Seria engraçado, não fosse patético. O deputado teria razão em sentir-se incomodado com uma imprensa que privilegia detalhes em detrimento do conteúdo. Sente-se esquecido e diminuído por não ter o seu trabalho reconhecido. No entanto, em lugar de destacar o valor de suas colegas e buscar o reconhecimento pessoal por meio de seus próprios méritos, ele tenta desqualificá-la com grosseria.
Se o deputado tivesse o cuidado de informar-se antes de emitir opiniões e julgamentos, saberia que a "louca" Esther Grossi é doutora pela Universidade de Paris. Quanto a mim, posso compreender que ele se oponha às bandeiras que tenho levantado nacionalmente nos últimos anos: direitos da mulher, orientação sexual na escola, planejamento familiar, prevenção e atendimento aos portadores do vírus HIV, legalização do aborto... Mas não venha me dizer que só tenho pernas.
Respira-se um ar machista, patriarcal e arcaico no Congresso. O ambiente é fálico, a força é do macho. As mulheres são, em sua maioria, classificadas ou como competentes (mas que poderiam ser homens, tal a sua feminilidade) ou como fêmeas (no sentido e uso animal). Mesmo as femininas que já mostraram competência no Parlamento são quase sempre lembradas mais por sua beleza e "allure" do que pelo seu trabalho.
Não me vem à memória a leitura de qualquer matéria jornalística exaltando o charme do deputado X em detrimento de qualquer ação que ele estivesse executando ou, muito menos, comentando o volume de seu bíceps. Lembro-me de um radialista que, durante a campanha eleitoral, interrompeu uma entrevista para comentar —"que olhos lindos a senhora tem!" Após alguns segundos de estupefação, retruquei: "E se fosse o senador, o senhor mencionaria o seu lindo nariz aquilino?"

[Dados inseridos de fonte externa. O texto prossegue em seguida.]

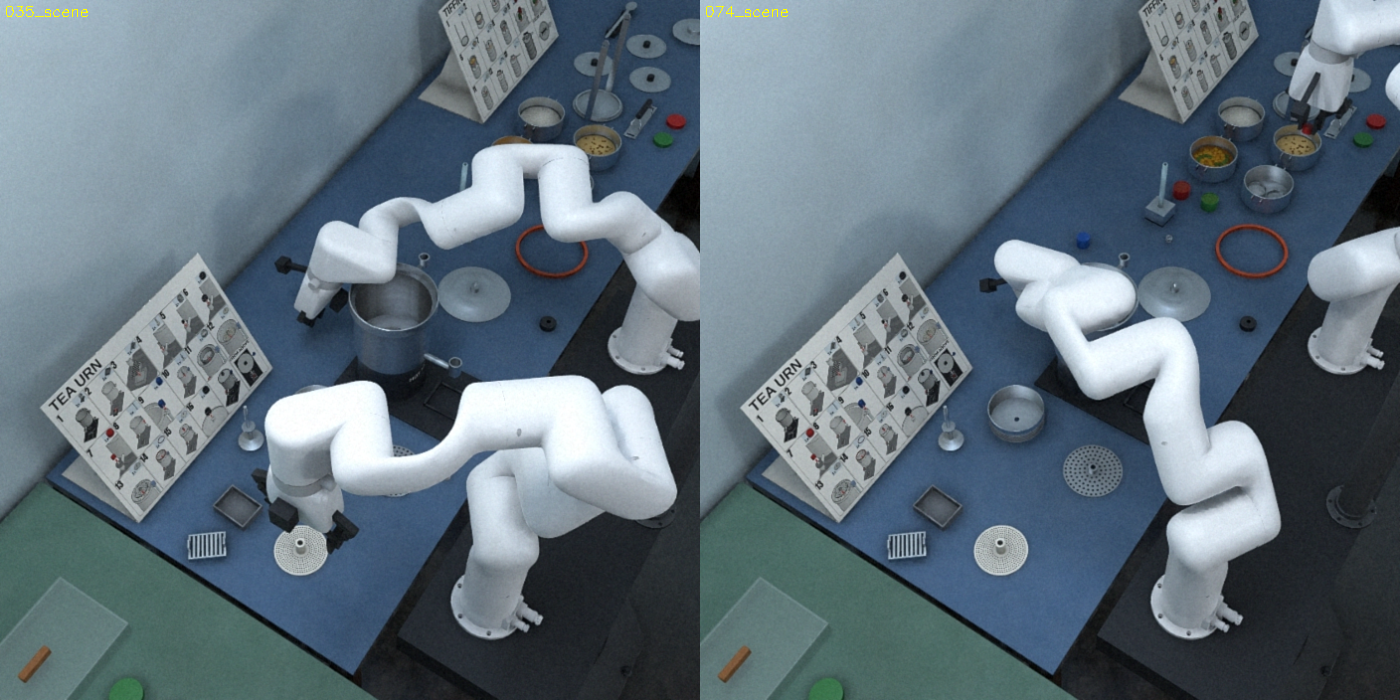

O Congresso ainda não aprendeu a conviver com mulheres competentes e femininas. A mídia tem a obrigação de refletir sobre sua responsabilidade na transformação da mulher de objeto sexual em ser humano capaz de oferecer contribuições em todas as áreas.
Como escreveu Marshall McLuhan, "é impossível compreender as mudanças sociais e culturais se não se conhece o funcionamento dos meios de comunicação". Seria útil, portanto, cobrar maior transparência ao processo editorial destes meios, que nem sempre têm oferecido contribuições à altura das transformações sociais necessárias ao país —particularmente no que diz respeito à mulher.
Que a imprensa forneça informações sérias sobre o trabalho das parlamentares. Esta postura de respeito para com a mulher parlamentar ampliará nas novas gerações uma visão do papel da mulher e poderá estimular uma atuação maior das mulheres neste campo, ainda de tão difícil acesso para o sexo feminino.
Que estejamos de mãos dadas para a conquista deste mundo novo, no qual homens e mulheres, mantendo suas diferenças, possam ocupar os mesmos espaços com a mesma dignidade.